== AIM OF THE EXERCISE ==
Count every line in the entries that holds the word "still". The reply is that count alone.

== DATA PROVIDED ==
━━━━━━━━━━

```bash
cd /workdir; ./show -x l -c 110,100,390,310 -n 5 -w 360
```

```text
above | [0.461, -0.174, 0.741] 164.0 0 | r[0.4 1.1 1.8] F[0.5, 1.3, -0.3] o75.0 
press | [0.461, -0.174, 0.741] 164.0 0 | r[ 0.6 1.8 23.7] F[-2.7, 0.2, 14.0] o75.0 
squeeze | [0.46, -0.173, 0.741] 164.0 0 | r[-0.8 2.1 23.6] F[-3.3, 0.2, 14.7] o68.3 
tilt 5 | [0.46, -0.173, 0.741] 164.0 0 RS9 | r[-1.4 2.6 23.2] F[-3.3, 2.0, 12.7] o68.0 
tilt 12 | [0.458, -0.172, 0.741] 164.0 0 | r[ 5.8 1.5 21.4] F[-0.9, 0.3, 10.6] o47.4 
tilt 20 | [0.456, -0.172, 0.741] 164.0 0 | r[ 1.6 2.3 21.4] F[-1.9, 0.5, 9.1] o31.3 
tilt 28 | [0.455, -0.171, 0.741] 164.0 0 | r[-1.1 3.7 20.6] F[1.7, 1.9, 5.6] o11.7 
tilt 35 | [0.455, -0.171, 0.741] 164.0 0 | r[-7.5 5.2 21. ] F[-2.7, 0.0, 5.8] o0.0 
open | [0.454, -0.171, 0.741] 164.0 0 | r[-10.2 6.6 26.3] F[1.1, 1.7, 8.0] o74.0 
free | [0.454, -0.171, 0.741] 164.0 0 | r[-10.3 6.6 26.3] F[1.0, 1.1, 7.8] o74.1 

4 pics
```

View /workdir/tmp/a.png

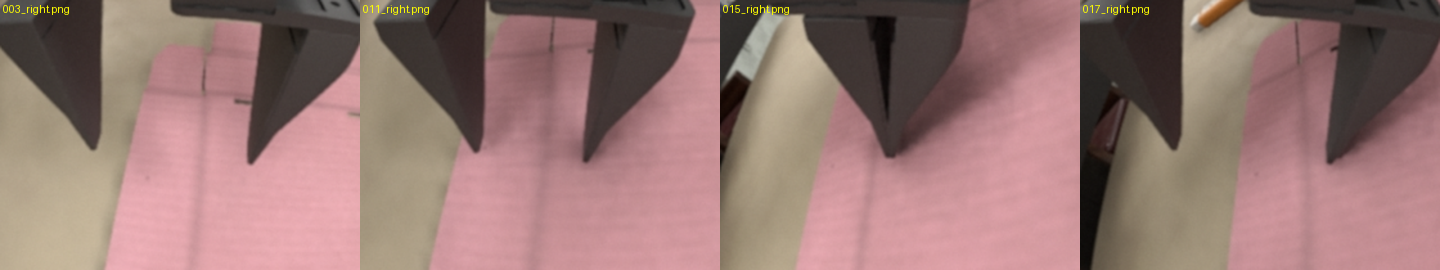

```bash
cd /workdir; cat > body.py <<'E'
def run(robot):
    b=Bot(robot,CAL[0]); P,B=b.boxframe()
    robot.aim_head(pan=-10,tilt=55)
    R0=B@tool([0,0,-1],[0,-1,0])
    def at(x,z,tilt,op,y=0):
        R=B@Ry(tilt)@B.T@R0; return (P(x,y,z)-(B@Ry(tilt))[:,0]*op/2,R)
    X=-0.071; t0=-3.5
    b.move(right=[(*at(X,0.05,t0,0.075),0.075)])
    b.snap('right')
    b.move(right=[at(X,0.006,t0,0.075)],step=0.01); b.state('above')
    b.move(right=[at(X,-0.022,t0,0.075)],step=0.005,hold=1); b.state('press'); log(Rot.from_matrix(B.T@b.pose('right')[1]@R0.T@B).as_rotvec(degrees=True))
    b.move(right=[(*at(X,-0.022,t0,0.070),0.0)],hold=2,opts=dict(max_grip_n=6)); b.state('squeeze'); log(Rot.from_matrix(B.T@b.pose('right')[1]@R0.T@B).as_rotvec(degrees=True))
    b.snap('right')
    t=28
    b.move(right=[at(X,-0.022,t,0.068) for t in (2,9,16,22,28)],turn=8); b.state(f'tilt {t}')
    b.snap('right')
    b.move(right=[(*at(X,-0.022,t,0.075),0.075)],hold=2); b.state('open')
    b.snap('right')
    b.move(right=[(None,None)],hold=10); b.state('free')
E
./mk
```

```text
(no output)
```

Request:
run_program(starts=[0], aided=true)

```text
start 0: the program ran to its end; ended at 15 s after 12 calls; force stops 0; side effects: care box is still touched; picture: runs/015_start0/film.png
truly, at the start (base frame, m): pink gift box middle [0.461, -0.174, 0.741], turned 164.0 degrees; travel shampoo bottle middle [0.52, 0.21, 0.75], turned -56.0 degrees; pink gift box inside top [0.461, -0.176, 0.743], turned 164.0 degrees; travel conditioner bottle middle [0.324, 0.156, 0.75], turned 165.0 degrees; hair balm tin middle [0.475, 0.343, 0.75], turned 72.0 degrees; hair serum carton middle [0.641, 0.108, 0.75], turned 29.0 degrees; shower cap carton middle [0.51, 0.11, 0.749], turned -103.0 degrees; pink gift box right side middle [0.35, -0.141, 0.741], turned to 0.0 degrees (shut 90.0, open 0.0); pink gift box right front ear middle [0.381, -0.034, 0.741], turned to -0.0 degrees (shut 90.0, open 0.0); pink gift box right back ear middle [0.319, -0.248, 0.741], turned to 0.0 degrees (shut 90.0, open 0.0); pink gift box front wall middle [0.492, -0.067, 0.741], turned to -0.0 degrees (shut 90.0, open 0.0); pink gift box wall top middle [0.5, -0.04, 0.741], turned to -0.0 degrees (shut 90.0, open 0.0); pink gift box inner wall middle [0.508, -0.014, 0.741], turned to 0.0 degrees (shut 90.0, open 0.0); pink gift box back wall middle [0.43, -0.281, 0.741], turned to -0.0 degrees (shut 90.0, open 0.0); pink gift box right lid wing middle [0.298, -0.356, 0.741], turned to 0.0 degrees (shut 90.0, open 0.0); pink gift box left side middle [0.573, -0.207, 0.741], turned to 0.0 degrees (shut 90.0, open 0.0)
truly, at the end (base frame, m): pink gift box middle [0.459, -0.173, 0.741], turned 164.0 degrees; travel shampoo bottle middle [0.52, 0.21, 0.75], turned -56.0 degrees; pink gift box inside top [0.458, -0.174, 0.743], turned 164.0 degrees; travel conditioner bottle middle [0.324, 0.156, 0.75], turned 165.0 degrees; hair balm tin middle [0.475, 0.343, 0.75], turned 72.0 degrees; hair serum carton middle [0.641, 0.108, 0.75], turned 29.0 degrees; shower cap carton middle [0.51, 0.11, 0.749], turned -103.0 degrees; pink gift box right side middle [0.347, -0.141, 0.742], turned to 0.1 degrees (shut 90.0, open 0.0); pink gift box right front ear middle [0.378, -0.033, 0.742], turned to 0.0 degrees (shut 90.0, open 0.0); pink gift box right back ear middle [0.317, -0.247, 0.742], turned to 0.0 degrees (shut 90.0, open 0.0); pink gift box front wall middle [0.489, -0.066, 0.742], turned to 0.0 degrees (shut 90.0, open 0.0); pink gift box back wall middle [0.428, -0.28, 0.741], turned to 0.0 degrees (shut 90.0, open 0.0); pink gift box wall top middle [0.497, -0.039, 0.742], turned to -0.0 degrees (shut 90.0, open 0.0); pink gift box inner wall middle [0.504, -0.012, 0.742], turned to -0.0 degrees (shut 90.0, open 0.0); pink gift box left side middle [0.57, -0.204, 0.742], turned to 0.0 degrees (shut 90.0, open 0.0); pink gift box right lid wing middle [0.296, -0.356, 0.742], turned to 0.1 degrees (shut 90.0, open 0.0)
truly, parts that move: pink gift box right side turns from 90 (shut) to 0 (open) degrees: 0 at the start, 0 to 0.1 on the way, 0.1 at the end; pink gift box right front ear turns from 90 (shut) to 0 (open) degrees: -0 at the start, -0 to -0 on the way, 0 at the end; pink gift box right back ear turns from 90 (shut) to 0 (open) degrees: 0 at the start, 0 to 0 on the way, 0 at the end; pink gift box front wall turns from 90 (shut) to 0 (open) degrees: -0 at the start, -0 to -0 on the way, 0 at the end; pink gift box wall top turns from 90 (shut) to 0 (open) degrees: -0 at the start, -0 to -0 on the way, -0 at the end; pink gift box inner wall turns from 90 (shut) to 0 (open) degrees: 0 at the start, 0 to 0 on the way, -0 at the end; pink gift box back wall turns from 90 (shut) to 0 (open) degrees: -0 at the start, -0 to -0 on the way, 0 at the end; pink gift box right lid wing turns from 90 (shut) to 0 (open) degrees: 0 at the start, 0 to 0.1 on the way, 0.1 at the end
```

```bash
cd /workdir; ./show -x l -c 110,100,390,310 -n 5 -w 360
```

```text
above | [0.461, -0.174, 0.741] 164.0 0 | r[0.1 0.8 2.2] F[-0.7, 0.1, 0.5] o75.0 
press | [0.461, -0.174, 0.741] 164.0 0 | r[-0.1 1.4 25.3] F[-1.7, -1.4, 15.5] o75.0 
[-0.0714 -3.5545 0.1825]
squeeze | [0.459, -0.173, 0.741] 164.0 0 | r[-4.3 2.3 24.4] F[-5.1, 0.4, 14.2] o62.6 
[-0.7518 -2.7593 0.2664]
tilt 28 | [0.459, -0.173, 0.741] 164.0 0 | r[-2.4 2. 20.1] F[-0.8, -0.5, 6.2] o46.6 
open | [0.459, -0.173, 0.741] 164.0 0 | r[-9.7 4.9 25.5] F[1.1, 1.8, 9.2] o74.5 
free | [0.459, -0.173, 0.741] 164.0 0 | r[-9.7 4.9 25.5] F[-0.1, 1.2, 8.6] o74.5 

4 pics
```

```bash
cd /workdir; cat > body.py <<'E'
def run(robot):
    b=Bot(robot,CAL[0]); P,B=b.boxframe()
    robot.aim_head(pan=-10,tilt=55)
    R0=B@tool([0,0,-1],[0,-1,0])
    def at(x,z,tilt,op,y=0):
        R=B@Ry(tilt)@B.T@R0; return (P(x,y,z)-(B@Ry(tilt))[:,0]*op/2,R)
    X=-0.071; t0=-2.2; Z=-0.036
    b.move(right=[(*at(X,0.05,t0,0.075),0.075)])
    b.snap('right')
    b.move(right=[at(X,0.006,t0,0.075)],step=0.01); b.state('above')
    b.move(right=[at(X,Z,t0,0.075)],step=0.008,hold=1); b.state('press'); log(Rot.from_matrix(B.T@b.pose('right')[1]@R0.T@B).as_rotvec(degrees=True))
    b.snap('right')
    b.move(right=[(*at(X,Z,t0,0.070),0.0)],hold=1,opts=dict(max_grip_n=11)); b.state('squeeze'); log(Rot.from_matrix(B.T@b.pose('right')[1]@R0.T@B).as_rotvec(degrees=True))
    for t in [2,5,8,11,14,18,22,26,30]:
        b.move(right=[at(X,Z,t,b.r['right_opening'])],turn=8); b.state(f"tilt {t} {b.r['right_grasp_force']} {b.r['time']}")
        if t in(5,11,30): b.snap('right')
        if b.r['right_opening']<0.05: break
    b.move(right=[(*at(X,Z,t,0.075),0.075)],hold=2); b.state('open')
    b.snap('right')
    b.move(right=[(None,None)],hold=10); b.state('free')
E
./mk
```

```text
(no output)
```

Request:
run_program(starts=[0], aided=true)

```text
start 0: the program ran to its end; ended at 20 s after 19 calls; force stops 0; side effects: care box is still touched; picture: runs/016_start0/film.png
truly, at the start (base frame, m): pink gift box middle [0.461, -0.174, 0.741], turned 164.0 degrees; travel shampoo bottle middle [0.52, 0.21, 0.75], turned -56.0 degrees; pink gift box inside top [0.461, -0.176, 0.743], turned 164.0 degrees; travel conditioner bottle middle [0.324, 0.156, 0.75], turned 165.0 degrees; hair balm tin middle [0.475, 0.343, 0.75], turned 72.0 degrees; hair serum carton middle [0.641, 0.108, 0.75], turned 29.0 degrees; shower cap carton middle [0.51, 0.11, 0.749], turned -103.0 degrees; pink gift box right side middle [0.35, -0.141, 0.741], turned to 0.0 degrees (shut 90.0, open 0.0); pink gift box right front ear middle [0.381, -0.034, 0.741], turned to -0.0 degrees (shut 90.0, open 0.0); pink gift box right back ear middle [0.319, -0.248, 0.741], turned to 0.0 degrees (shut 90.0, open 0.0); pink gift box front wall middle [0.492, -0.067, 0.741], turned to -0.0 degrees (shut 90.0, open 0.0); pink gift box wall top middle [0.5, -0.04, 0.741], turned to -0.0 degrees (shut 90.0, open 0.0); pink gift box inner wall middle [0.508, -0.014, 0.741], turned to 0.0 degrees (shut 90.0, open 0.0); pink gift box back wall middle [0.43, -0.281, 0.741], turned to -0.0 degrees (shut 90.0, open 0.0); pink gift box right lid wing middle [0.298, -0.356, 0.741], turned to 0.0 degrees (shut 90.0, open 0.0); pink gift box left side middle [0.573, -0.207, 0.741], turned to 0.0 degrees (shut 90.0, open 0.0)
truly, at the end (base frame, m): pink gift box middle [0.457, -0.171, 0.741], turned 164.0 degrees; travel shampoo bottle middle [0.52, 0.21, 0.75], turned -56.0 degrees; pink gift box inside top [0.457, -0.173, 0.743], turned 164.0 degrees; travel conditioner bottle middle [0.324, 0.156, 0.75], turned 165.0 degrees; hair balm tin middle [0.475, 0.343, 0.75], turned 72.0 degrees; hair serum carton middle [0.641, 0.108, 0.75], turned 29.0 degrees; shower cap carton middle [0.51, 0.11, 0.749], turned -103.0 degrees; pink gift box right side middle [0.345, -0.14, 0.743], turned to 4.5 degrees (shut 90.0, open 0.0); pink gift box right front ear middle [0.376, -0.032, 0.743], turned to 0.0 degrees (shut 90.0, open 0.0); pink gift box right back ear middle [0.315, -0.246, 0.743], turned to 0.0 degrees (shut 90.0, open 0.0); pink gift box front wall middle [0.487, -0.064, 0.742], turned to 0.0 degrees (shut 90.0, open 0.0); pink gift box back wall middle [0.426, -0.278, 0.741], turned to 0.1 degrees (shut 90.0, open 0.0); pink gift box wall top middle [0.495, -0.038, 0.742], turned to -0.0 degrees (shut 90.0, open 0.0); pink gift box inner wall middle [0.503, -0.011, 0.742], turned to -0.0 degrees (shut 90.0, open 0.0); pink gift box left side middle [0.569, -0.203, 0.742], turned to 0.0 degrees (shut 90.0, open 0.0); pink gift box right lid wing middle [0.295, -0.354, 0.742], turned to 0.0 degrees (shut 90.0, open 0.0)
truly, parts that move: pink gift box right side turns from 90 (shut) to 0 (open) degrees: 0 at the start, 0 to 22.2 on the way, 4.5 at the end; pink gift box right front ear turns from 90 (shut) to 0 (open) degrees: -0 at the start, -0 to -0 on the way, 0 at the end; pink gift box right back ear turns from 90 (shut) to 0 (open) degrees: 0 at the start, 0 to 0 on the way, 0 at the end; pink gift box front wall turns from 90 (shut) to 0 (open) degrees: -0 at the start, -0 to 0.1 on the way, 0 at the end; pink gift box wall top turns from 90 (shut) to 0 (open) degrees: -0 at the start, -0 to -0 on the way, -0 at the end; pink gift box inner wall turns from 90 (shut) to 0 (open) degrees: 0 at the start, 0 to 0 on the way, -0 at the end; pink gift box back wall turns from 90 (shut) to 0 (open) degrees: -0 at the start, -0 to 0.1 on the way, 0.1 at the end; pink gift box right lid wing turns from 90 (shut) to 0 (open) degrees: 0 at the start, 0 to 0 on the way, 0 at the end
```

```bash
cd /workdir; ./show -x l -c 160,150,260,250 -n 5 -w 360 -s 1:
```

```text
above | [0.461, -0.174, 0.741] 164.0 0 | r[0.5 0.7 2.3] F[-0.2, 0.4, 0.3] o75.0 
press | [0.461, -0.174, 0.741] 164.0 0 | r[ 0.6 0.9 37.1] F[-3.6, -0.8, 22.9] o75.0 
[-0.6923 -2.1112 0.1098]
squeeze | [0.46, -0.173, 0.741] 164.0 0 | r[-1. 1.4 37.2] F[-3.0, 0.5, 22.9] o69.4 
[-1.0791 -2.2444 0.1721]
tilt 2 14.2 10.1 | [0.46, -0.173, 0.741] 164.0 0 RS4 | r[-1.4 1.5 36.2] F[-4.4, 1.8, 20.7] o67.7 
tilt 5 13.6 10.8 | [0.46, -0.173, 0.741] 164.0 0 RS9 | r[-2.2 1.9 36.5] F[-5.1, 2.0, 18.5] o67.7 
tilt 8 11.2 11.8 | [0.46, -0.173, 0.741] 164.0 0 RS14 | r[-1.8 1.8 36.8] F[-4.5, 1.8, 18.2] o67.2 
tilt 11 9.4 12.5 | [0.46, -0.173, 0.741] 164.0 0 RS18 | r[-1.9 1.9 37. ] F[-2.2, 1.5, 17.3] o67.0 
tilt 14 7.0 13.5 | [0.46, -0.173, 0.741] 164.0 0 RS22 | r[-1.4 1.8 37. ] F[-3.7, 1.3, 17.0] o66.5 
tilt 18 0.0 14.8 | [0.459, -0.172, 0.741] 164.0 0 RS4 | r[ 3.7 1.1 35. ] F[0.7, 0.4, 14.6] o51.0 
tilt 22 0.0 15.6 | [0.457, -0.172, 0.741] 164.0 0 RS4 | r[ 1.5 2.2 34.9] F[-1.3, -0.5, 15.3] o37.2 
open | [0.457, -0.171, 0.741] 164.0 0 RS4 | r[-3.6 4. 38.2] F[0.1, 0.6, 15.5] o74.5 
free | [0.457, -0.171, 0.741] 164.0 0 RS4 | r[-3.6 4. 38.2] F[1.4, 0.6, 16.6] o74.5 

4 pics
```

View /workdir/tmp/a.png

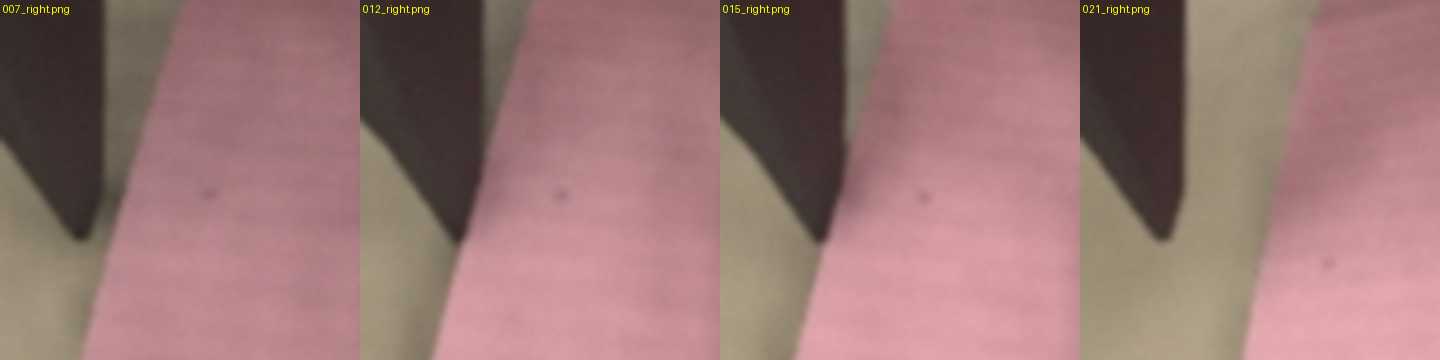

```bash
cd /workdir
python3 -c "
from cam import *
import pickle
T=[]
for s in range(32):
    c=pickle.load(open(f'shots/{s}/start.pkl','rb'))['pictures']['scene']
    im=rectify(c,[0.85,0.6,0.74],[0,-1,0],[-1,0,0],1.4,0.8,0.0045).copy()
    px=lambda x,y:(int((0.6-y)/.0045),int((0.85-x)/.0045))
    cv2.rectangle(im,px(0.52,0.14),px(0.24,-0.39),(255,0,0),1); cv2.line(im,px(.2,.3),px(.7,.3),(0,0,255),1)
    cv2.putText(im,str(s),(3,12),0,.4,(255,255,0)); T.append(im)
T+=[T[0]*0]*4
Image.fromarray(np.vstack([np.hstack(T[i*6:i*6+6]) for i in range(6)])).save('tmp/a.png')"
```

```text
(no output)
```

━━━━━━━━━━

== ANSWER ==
2